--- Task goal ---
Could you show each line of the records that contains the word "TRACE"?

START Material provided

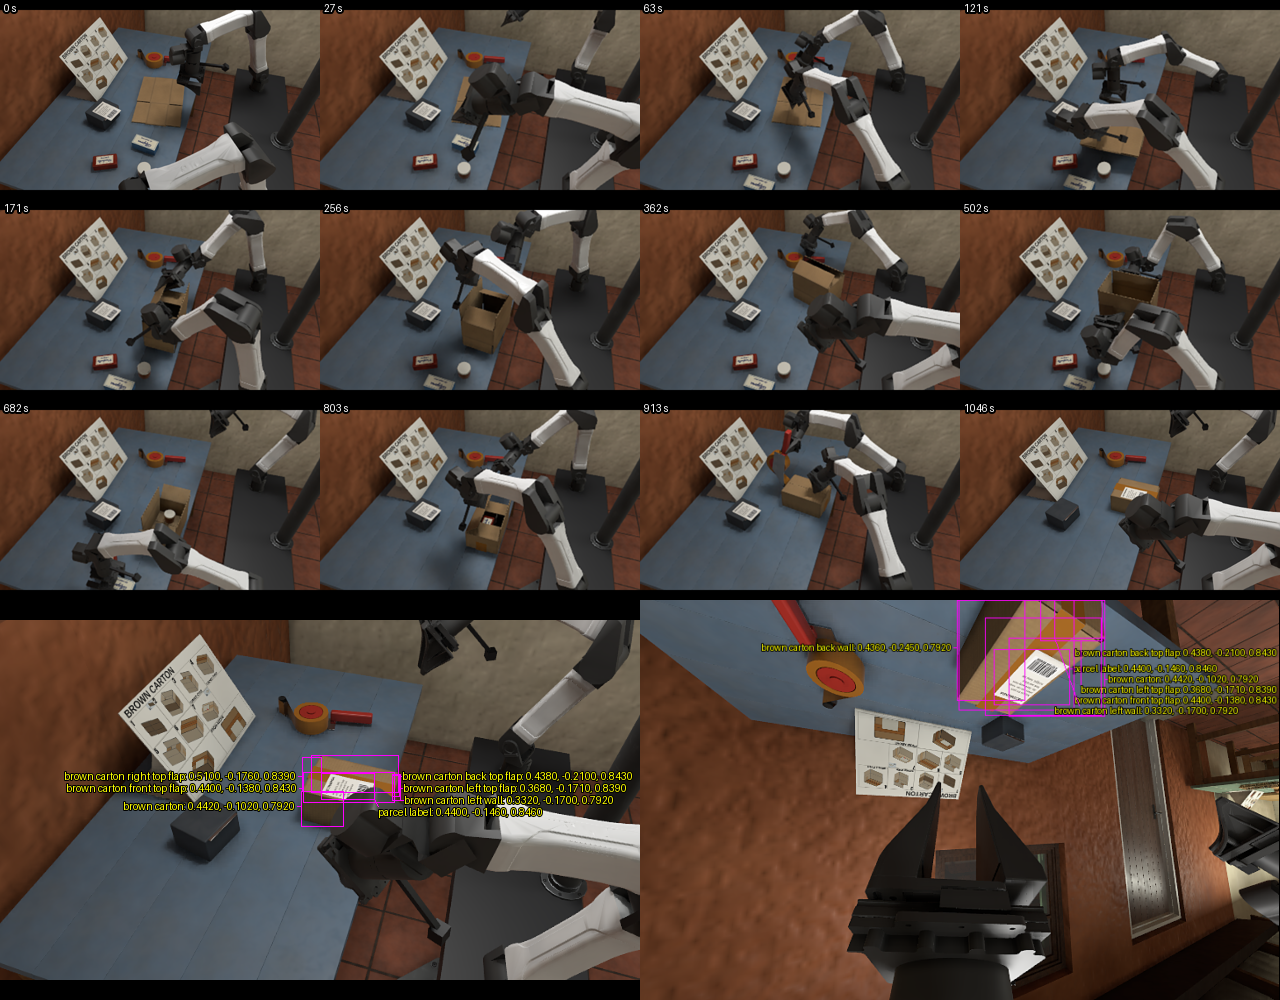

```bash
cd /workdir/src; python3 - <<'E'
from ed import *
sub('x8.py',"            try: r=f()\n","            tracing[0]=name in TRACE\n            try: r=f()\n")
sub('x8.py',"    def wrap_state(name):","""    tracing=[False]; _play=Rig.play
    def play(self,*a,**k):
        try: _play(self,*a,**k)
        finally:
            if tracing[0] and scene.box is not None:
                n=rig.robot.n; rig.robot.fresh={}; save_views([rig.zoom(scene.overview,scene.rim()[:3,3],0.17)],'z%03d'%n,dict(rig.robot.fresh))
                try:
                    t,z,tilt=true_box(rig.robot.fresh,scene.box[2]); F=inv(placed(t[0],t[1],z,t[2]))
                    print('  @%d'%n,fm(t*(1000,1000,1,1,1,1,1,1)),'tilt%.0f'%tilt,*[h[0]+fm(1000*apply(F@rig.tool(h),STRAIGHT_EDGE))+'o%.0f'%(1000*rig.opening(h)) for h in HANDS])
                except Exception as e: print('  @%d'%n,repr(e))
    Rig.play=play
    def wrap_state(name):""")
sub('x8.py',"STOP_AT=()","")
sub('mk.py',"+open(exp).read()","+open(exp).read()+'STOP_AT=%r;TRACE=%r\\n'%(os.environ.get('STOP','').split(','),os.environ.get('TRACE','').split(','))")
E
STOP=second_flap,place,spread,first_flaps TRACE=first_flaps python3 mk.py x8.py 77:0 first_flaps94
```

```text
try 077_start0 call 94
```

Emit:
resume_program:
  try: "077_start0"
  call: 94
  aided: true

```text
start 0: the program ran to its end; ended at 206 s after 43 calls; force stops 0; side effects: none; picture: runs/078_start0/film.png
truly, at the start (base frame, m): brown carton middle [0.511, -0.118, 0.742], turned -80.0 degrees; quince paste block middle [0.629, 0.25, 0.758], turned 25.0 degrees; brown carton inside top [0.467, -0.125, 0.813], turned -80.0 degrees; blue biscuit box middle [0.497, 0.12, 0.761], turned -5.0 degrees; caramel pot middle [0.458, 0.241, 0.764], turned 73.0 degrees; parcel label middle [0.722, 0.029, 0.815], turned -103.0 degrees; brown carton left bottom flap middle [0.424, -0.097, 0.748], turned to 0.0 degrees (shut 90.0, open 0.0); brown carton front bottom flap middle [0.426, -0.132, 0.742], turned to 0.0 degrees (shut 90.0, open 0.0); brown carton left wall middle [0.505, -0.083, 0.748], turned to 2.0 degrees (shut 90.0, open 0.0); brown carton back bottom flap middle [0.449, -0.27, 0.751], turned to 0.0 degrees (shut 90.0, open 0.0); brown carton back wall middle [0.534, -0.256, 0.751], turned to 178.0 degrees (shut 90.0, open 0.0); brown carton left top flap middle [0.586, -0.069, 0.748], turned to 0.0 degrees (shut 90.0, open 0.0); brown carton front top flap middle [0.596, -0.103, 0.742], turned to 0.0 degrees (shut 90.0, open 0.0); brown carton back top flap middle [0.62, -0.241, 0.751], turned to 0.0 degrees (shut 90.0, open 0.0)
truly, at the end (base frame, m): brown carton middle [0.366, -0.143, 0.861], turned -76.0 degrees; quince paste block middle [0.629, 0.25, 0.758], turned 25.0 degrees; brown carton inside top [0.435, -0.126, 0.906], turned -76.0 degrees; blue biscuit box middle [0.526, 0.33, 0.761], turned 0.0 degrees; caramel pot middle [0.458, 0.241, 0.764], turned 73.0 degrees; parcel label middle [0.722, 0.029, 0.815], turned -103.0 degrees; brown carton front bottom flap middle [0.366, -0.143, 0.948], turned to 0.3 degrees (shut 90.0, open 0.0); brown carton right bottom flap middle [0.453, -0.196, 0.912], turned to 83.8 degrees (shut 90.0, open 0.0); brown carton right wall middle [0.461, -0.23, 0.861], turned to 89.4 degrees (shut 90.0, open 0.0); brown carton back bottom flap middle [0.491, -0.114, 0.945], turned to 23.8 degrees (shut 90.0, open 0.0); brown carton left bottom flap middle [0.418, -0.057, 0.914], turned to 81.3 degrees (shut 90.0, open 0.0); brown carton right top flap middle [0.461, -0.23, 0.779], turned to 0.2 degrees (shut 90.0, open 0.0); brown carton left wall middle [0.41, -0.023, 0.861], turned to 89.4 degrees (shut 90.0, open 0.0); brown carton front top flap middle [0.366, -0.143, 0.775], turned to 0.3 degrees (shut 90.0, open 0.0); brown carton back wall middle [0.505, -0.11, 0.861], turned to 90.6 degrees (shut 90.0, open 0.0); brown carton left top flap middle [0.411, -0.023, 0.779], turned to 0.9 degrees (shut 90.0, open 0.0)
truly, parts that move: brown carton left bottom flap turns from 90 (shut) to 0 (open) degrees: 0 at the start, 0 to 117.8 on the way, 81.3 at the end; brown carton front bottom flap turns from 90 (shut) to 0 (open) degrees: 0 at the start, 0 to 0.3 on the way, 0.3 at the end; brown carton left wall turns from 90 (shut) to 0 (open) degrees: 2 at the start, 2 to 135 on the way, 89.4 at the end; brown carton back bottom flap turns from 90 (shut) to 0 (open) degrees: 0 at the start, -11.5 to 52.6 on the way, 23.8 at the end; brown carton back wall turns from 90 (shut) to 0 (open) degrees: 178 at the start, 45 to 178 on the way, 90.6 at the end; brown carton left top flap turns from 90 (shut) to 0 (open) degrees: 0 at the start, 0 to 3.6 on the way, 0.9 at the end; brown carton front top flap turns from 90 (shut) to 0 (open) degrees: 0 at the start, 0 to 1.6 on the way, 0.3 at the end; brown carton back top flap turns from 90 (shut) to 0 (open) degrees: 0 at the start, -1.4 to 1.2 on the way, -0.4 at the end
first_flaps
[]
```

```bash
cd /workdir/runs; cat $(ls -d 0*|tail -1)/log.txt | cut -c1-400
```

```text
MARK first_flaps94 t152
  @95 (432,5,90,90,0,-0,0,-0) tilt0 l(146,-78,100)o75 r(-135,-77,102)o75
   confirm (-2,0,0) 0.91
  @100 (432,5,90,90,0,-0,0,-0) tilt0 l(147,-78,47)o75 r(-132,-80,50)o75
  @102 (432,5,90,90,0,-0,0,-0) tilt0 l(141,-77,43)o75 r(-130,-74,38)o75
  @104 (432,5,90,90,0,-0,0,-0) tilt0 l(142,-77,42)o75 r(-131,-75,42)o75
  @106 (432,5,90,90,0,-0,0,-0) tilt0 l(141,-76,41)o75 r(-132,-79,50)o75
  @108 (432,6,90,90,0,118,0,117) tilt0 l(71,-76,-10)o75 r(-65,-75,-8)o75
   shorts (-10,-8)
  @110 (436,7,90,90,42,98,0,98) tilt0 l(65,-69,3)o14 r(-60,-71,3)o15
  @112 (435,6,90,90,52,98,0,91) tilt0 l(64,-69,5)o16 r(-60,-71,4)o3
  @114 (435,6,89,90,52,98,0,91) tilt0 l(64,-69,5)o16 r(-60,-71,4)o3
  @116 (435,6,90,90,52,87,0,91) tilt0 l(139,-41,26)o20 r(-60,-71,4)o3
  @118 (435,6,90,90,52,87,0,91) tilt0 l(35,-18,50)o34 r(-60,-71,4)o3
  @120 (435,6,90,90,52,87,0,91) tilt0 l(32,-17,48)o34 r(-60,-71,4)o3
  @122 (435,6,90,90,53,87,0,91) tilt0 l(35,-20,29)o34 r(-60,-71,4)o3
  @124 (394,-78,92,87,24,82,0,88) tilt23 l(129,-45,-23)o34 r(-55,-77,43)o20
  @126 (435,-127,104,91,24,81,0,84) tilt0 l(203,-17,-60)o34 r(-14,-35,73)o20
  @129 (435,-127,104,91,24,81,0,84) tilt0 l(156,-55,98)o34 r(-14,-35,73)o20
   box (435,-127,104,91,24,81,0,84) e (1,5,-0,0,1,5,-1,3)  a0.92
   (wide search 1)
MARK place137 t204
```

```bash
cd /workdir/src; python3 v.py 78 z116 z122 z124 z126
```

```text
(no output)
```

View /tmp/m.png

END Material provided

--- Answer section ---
sub('x8.py',"            try: r=f()\n","            tracing[0]=name in TRACE\n            try: r=f()\n")
sub('mk.py',"+open(exp).read()","+open(exp).read()+'STOP_AT=%r;TRACE=%r\\n'%(os.environ.get('STOP','').split(','),os.environ.get('TRACE','').split(','))")
STOP=second_flap,place,spread,first_flaps TRACE=first_flaps python3 mk.py x8.py 77:0 first_flaps94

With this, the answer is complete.